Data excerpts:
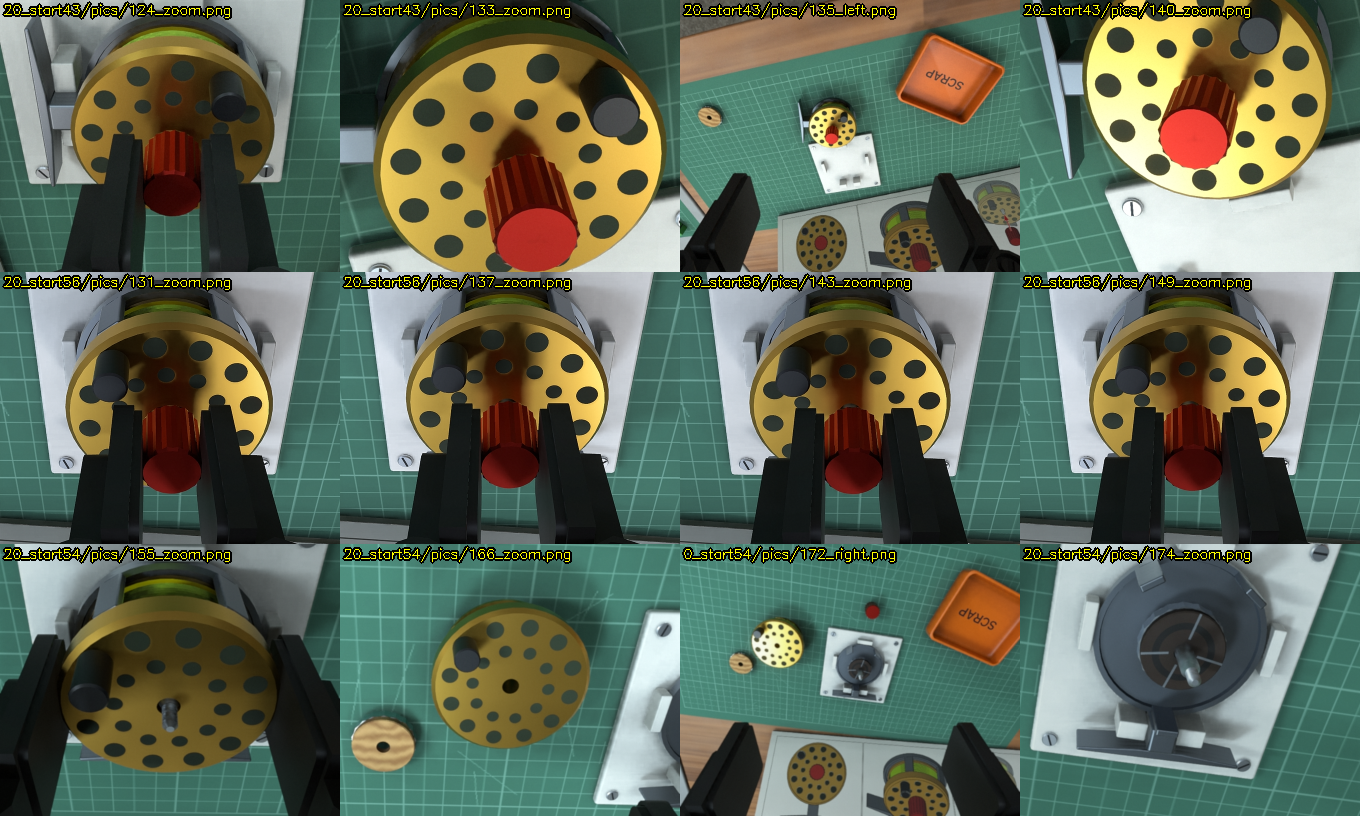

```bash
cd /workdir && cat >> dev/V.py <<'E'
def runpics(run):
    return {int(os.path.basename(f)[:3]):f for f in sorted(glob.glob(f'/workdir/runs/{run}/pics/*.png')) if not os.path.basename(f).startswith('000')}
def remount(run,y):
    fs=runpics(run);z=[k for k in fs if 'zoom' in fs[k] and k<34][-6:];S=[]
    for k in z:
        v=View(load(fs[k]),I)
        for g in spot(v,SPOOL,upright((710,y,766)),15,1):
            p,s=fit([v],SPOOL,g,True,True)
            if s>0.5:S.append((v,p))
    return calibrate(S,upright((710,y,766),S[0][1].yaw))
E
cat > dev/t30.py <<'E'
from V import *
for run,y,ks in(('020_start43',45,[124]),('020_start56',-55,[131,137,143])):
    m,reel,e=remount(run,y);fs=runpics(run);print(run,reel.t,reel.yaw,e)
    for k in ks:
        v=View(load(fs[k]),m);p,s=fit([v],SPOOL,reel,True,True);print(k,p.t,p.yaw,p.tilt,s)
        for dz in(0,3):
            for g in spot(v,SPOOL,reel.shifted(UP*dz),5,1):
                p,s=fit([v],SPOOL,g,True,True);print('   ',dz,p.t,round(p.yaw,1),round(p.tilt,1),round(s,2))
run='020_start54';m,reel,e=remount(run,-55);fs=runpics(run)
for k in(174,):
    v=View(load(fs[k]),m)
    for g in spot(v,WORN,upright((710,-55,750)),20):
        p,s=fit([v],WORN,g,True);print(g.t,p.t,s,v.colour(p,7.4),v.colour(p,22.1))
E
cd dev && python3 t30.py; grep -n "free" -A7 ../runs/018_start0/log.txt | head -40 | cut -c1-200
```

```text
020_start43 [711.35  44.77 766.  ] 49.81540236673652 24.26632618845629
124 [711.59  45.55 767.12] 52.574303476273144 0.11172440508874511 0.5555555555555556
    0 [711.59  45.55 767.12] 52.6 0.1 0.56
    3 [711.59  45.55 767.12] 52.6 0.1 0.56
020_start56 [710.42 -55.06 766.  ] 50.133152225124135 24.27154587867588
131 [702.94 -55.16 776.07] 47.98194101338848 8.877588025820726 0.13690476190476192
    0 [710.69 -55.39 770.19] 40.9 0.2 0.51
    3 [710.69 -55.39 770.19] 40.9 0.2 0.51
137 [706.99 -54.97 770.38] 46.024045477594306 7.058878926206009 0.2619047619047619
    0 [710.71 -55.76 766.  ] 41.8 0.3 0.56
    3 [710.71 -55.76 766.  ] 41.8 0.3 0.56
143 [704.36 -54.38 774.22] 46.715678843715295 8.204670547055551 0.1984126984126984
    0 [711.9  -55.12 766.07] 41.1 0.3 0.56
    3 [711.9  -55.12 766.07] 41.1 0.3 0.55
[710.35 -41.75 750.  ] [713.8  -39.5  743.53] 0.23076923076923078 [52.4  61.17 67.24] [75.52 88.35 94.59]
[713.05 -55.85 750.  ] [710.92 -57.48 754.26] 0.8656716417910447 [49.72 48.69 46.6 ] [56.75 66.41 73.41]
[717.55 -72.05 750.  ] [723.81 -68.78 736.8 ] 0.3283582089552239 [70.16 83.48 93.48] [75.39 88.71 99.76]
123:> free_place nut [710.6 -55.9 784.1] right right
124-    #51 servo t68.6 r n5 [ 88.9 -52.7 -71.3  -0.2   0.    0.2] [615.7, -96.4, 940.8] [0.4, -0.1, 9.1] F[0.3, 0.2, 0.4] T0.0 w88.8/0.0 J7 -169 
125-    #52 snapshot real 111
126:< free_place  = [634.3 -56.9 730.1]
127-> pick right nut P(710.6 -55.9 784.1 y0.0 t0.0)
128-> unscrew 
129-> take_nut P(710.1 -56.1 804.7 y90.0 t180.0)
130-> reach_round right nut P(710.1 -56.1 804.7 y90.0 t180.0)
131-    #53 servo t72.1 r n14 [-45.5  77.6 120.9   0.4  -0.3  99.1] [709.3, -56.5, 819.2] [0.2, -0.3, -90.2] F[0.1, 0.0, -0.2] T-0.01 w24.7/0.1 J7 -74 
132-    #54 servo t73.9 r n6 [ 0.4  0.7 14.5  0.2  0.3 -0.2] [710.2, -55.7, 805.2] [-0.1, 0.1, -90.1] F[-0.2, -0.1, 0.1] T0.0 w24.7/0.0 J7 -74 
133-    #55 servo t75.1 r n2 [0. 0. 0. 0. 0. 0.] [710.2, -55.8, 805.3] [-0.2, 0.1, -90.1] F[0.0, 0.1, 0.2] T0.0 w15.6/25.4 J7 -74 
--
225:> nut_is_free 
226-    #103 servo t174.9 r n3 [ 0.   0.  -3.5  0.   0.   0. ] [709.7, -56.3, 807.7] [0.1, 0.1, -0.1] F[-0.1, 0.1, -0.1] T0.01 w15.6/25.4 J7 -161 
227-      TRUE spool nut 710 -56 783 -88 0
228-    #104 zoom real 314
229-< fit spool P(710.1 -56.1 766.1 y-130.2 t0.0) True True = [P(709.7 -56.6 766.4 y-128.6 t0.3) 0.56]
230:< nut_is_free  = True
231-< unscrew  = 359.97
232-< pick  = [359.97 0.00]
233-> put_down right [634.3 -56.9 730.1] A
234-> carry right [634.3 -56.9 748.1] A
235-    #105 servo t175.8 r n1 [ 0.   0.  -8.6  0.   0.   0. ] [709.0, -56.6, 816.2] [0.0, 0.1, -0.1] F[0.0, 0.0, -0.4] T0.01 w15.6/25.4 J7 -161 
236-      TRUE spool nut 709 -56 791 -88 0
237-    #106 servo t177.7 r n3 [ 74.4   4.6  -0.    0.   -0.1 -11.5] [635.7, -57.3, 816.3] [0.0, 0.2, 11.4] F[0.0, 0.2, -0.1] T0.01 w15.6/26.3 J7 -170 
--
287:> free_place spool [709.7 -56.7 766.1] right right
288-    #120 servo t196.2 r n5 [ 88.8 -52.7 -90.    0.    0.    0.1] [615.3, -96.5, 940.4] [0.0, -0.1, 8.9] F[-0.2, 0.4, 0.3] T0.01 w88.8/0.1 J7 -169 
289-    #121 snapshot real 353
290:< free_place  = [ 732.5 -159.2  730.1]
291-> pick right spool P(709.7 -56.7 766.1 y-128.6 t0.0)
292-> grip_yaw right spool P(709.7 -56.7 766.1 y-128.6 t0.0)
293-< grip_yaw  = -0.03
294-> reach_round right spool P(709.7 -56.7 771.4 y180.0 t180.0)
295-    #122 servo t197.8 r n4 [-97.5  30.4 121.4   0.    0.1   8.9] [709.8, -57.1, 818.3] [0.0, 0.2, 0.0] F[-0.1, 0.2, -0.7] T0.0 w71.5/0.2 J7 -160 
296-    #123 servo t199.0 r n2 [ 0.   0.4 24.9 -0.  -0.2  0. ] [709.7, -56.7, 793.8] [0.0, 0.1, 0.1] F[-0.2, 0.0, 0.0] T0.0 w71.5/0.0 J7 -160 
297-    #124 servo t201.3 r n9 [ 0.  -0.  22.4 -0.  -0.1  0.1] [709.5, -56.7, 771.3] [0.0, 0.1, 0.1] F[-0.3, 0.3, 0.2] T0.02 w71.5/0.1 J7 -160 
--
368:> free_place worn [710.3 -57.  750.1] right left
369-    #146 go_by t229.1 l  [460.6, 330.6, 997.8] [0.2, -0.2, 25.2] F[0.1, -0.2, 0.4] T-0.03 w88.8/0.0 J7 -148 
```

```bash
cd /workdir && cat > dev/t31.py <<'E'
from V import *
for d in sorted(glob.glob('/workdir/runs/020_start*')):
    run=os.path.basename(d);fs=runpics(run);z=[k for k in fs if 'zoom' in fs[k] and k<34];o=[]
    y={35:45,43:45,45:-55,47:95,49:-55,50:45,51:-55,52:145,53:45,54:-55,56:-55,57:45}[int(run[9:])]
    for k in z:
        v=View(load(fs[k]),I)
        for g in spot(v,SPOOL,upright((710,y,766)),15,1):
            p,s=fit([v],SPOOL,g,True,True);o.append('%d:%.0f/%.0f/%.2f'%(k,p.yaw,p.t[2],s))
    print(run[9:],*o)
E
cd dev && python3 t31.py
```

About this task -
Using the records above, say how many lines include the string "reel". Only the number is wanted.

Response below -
4